12.4 If we have already completed the work which you have instructed us to carry out then the right to cancel is lost.
13.1 You may not assign any or all of your rights under or arising out of our contract of retainer with you.
13.2 Where we act for more than one client in a matter each client is both jointly and separately liable to pay invoices. In other words each individual client is liable for the full amount to the extent that the other has not paid.
13.3.1 You may end your instructions to us at any time by giving us written notice.
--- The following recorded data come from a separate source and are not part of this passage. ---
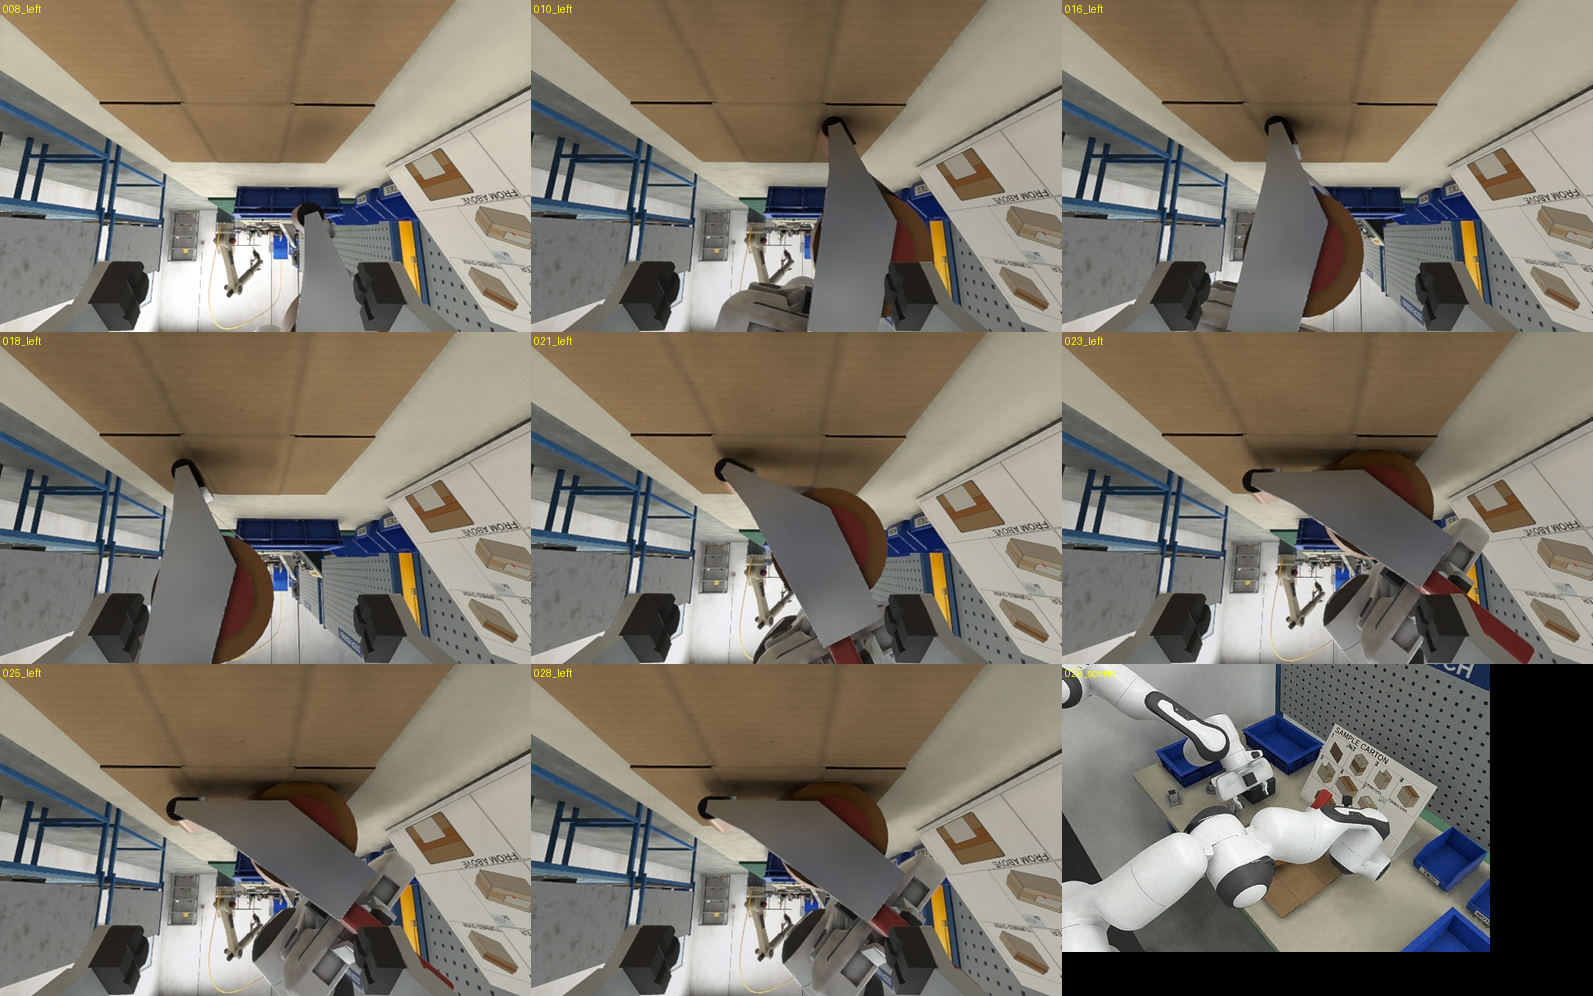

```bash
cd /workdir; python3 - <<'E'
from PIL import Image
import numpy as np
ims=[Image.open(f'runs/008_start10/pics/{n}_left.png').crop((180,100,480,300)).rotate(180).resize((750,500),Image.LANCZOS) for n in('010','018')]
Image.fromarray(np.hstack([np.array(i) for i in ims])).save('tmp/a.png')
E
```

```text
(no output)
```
However:-
18.104.22.168 by operation of law solicitors who are owed money by a client have a lien (a right to retain) in respect of any property, including money, belonging to that client;
22.214.171.124 if we were acting for you in Court proceedings in which we were on the Court record as doing so then unless forthwith upon ending your instructions you file with the Court (and serve on us) a Notice of Change of Solicitor, or Notice of Acting in person, then it will be necessary for us to make a formal application to the Court to come off the Court record as acting for you. If that becomes necessary we may seek the costs of the application from you.
13.3.2 We may decide to cease acting for you if we have good reason to do so, and on reasonable notice.
13.3.3 If you or we decide that we should cease acting for you then you will be liable to pay our charges, in accordance with the terms of our retainer, until termination of the retainer.
13.4 We may charge, at the same rate and on the same basis, for time spent dealing with all lawful notices and / or orders from law enforcement agencies in relation to our retainer with you or its subject-matter. We may not be able to discuss with you (or communicate in any way to you) our compliance with the notice or order.
13.5 Residual Client Account balances. On completion or conclusion of the matter in which we are acting for you we will account as appropriate for monies held to which you are entitled. If for any reason we have not been able to do so within a period of six months, despite our reasonable endeavours to do so (e.g., because we cannot trace you or because you do not respond to our communications) then you irrevocably authorise and instruct us to donate the monies held to a charity of our choice (having, where necessary, first obtained SRA authorisation).
13.6 We reserve rights to: –
13.6.1 review these general terms from time to time. Changes would become effective 7 days after we notified you;
13.6.2 produce your file to external assessors (who observe confidentiality) in connection with our Lexcel accreditation and panel memberships, unless you indicate that you do not agree, and to our professional indemnity insurers in the event of our having to make any relevant notification;
13.6.3 outsource specific office functions (including but not necessarily limited to cleaning, online ID verification, destruction of paper files when appropriate, IT support) to third party service providers who observe confidentiality;
13.6.4 store your information (including confidential information) on a Microsoft Azure cloud-based IT system, unless you indicate that you do not agree;.
13.6.5 destroy files (hard copy and in electronic form) when reasonably satisfied that their contents will not be of future relevance.
13.7 These terms do not apply so far as they are inconsistent with what may be agreed (in writing) in particular cases. They will apply similarly to your future instructions to us.